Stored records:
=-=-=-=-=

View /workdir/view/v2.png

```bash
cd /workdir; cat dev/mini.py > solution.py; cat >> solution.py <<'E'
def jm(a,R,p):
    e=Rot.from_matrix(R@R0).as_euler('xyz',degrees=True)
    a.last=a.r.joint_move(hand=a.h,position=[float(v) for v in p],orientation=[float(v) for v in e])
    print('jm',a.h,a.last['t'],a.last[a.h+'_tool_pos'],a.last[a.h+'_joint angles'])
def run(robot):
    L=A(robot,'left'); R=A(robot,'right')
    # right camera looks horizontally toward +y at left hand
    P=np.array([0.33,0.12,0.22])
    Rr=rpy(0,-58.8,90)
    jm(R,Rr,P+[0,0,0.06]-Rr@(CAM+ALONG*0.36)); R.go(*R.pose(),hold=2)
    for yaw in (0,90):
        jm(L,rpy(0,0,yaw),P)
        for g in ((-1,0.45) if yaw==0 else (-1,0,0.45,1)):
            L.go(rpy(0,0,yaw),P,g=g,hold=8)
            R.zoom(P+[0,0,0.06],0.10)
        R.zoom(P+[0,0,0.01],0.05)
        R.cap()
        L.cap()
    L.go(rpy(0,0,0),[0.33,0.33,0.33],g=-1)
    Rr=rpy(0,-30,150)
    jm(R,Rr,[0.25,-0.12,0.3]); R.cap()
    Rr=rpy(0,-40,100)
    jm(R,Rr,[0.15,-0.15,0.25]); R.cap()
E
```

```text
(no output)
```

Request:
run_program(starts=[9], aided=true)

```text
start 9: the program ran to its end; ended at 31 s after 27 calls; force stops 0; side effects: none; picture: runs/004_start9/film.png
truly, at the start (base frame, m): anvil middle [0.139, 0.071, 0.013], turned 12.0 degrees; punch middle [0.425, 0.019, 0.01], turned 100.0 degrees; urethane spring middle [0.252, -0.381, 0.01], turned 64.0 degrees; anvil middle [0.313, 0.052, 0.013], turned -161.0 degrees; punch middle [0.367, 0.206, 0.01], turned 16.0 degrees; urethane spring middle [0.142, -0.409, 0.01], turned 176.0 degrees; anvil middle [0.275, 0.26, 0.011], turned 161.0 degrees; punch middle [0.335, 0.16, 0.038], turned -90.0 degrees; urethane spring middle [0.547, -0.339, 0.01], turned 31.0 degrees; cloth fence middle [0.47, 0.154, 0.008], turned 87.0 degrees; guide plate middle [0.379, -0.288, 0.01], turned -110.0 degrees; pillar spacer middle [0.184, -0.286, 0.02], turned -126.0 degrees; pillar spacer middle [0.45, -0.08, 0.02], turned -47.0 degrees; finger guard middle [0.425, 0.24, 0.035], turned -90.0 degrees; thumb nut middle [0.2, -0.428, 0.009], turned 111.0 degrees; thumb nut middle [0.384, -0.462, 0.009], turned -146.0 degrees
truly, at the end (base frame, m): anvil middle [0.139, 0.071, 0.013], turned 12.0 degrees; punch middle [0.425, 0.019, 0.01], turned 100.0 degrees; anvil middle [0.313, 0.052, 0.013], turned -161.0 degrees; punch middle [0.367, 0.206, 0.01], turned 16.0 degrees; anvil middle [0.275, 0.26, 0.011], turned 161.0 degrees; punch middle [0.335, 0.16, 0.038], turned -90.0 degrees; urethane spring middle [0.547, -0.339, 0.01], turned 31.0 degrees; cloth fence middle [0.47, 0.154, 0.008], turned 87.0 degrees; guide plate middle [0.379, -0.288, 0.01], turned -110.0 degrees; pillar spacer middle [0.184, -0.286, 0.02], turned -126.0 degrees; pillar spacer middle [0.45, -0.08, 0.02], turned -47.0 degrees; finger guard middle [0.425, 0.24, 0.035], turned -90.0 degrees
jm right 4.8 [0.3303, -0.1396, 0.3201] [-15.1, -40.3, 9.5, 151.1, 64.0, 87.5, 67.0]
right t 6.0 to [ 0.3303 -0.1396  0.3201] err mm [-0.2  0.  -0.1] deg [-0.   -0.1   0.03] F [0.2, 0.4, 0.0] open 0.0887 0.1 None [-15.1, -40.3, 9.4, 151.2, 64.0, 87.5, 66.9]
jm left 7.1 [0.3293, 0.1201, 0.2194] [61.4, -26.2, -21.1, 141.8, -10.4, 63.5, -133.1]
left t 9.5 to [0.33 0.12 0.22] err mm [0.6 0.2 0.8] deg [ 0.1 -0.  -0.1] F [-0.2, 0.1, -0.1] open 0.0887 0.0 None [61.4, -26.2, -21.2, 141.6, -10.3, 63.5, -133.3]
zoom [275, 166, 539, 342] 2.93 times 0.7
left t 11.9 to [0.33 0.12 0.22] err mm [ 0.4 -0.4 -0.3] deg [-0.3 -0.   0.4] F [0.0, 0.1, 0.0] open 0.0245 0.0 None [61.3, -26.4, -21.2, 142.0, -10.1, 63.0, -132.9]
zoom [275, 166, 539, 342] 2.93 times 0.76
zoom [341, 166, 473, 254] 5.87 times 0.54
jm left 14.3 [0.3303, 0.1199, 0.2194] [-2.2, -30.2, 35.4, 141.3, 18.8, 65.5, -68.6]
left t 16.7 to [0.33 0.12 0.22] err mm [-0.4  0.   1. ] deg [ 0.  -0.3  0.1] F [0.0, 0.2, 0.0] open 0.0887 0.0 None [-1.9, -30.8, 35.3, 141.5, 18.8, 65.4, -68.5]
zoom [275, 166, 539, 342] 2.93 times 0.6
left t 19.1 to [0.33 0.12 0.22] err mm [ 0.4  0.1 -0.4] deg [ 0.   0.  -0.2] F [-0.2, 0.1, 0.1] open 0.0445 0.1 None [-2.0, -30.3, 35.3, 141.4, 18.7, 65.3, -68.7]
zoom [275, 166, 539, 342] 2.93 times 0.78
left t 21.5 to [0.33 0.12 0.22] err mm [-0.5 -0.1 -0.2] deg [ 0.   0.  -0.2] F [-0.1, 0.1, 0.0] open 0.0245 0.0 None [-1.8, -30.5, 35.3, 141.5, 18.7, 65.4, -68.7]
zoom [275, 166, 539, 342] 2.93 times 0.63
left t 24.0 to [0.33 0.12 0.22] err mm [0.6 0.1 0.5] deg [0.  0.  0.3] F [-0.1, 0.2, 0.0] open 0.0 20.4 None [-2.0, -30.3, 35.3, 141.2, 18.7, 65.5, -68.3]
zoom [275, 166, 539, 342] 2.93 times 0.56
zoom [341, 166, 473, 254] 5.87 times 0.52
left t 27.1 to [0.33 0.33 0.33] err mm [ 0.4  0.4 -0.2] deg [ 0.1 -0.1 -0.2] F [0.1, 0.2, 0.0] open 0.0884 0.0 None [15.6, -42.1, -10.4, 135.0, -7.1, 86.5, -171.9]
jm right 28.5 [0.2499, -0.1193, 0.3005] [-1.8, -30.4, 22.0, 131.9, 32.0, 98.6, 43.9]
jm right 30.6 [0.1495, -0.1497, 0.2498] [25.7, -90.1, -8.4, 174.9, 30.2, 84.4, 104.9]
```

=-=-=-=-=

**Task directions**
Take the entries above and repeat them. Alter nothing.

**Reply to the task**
View /workdir/view/v2.png

```bash
cd /workdir; cat dev/mini.py > solution.py; cat >> solution.py <<'E'
def jm(a,R,p):
    e=Rot.from_matrix(R@R0).as_euler('xyz',degrees=True)
    a.last=a.r.joint_move(hand=a.h,position=[float(v) for v in p],orientation=[float(v) for v in e])
    print('jm',a.h,a.last['t'],a.last[a.h+'_tool_pos'],a.last[a.h+'_joint angles'])
def run(robot):
    L=A(robot,'left'); R=A(robot,'right')
    # right camera looks horizontally toward +y at left hand
    P=np.array([0.33,0.12,0.22])
    Rr=rpy(0,-58.8,90)
    jm(R,Rr,P+[0,0,0.06]-Rr@(CAM+ALONG*0.36)); R.go(*R.pose(),hold=2)
    for yaw in (0,90):
        jm(L,rpy(0,0,yaw),P)
        for g in ((-1,0.45) if yaw==0 else (-1,0,0.45,1)):
            L.go(rpy(0,0,yaw),P,g=g,hold=8)
            R.zoom(P+[0,0,0.06],0.10)
        R.zoom(P+[0,0,0.01],0.05)
        R.cap()
        L.cap()
    L.go(rpy(0,0,0),[0.33,0.33,0.33],g=-1)
    Rr=rpy(0,-30,150)
    jm(R,Rr,[0.25,-0.12,0.3]); R.cap()
    Rr=rpy(0,-40,100)
    jm(R,Rr,[0.15,-0.15,0.25]); R.cap()
E
```

```text
(no output)
```

Request:
run_program(starts=[9], aided=true)

```text
start 9: the program ran to its end; ended at 31 s after 27 calls; force stops 0; side effects: none; picture: runs/004_start9/film.png
truly, at the start (base frame, m): anvil middle [0.139, 0.071, 0.013], turned 12.0 degrees; punch middle [0.425, 0.019, 0.01], turned 100.0 degrees; urethane spring middle [0.252, -0.381, 0.01], turned 64.0 degrees; anvil middle [0.313, 0.052, 0.013], turned -161.0 degrees; punch middle [0.367, 0.206, 0.01], turned 16.0 degrees; urethane spring middle [0.142, -0.409, 0.01], turned 176.0 degrees; anvil middle [0.275, 0.26, 0.011], turned 161.0 degrees; punch middle [0.335, 0.16, 0.038], turned -90.0 degrees; urethane spring middle [0.547, -0.339, 0.01], turned 31.0 degrees; cloth fence middle [0.47, 0.154, 0.008], turned 87.0 degrees; guide plate middle [0.379, -0.288, 0.01], turned -110.0 degrees; pillar spacer middle [0.184, -0.286, 0.02], turned -126.0 degrees; pillar spacer middle [0.45, -0.08, 0.02], turned -47.0 degrees; finger guard middle [0.425, 0.24, 0.035], turned -90.0 degrees; thumb nut middle [0.2, -0.428, 0.009], turned 111.0 degrees; thumb nut middle [0.384, -0.462, 0.009], turned -146.0 degrees
truly, at the end (base frame, m): anvil middle [0.139, 0.071, 0.013], turned 12.0 degrees; punch middle [0.425, 0.019, 0.01], turned 100.0 degrees; anvil middle [0.313, 0.052, 0.013], turned -161.0 degrees; punch middle [0.367, 0.206, 0.01], turned 16.0 degrees; anvil middle [0.275, 0.26, 0.011], turned 161.0 degrees; punch middle [0.335, 0.16, 0.038], turned -90.0 degrees; urethane spring middle [0.547, -0.339, 0.01], turned 31.0 degrees; cloth fence middle [0.47, 0.154, 0.008], turned 87.0 degrees; guide plate middle [0.379, -0.288, 0.01], turned -110.0 degrees; pillar spacer middle [0.184, -0.286, 0.02], turned -126.0 degrees; pillar spacer middle [0.45, -0.08, 0.02], turned -47.0 degrees; finger guard middle [0.425, 0.24, 0.035], turned -90.0 degrees
jm right 4.8 [0.3303, -0.1396, 0.3201] [-15.1, -40.3, 9.5, 151.1, 64.0, 87.5, 67.0]
right t 6.0 to [ 0.3303 -0.1396  0.3201] err mm [-0.2  0.  -0.1] deg [-0.   -0.1   0.03] F [0.2, 0.4, 0.0] open 0.0887 0.1 None [-15.1, -40.3, 9.4, 151.2, 64.0, 87.5, 66.9]
jm left 7.1 [0.3293, 0.1201, 0.2194] [61.4, -26.2, -21.1, 141.8, -10.4, 63.5, -133.1]
left t 9.5 to [0.33 0.12 0.22] err mm [0.6 0.2 0.8] deg [ 0.1 -0.  -0.1] F [-0.2, 0.1, -0.1] open 0.0887 0.0 None [61.4, -26.2, -21.2, 141.6, -10.3, 63.5, -133.3]
zoom [275, 166, 539, 342] 2.93 times 0.7
left t 11.9 to [0.33 0.12 0.22] err mm [ 0.4 -0.4 -0.3] deg [-0.3 -0.   0.4] F [0.0, 0.1, 0.0] open 0.0245 0.0 None [61.3, -26.4, -21.2, 142.0, -10.1, 63.0, -132.9]
zoom [275, 166, 539, 342] 2.93 times 0.76
zoom [341, 166, 473, 254] 5.87 times 0.54
jm left 14.3 [0.3303, 0.1199, 0.2194] [-2.2, -30.2, 35.4, 141.3, 18.8, 65.5, -68.6]
left t 16.7 to [0.33 0.12 0.22] err mm [-0.4  0.   1. ] deg [ 0.  -0.3  0.1] F [0.0, 0.2, 0.0] open 0.0887 0.0 None [-1.9, -30.8, 35.3, 141.5, 18.8, 65.4, -68.5]
zoom [275, 166, 539, 342] 2.93 times 0.6
left t 19.1 to [0.33 0.12 0.22] err mm [ 0.4  0.1 -0.4] deg [ 0.   0.  -0.2] F [-0.2, 0.1, 0.1] open 0.0445 0.1 None [-2.0, -30.3, 35.3, 141.4, 18.7, 65.3, -68.7]
zoom [275, 166, 539, 342] 2.93 times 0.78
left t 21.5 to [0.33 0.12 0.22] err mm [-0.5 -0.1 -0.2] deg [ 0.   0.  -0.2] F [-0.1, 0.1, 0.0] open 0.0245 0.0 None [-1.8, -30.5, 35.3, 141.5, 18.7, 65.4, -68.7]
zoom [275, 166, 539, 342] 2.93 times 0.63
left t 24.0 to [0.33 0.12 0.22] err mm [0.6 0.1 0.5] deg [0.  0.  0.3] F [-0.1, 0.2, 0.0] open 0.0 20.4 None [-2.0, -30.3, 35.3, 141.2, 18.7, 65.5, -68.3]
zoom [275, 166, 539, 342] 2.93 times 0.56
zoom [341, 166, 473, 254] 5.87 times 0.52
left t 27.1 to [0.33 0.33 0.33] err mm [ 0.4  0.4 -0.2] deg [ 0.1 -0.1 -0.2] F [0.1, 0.2, 0.0] open 0.0884 0.0 None [15.6, -42.1, -10.4, 135.0, -7.1, 86.5, -171.9]
jm right 28.5 [0.2499, -0.1193, 0.3005] [-1.8, -30.4, 22.0, 131.9, 32.0, 98.6, 43.9]
jm right 30.6 [0.1495, -0.1497, 0.2498] [25.7, -90.1, -8.4, 174.9, 30.2, 84.4, 104.9]
```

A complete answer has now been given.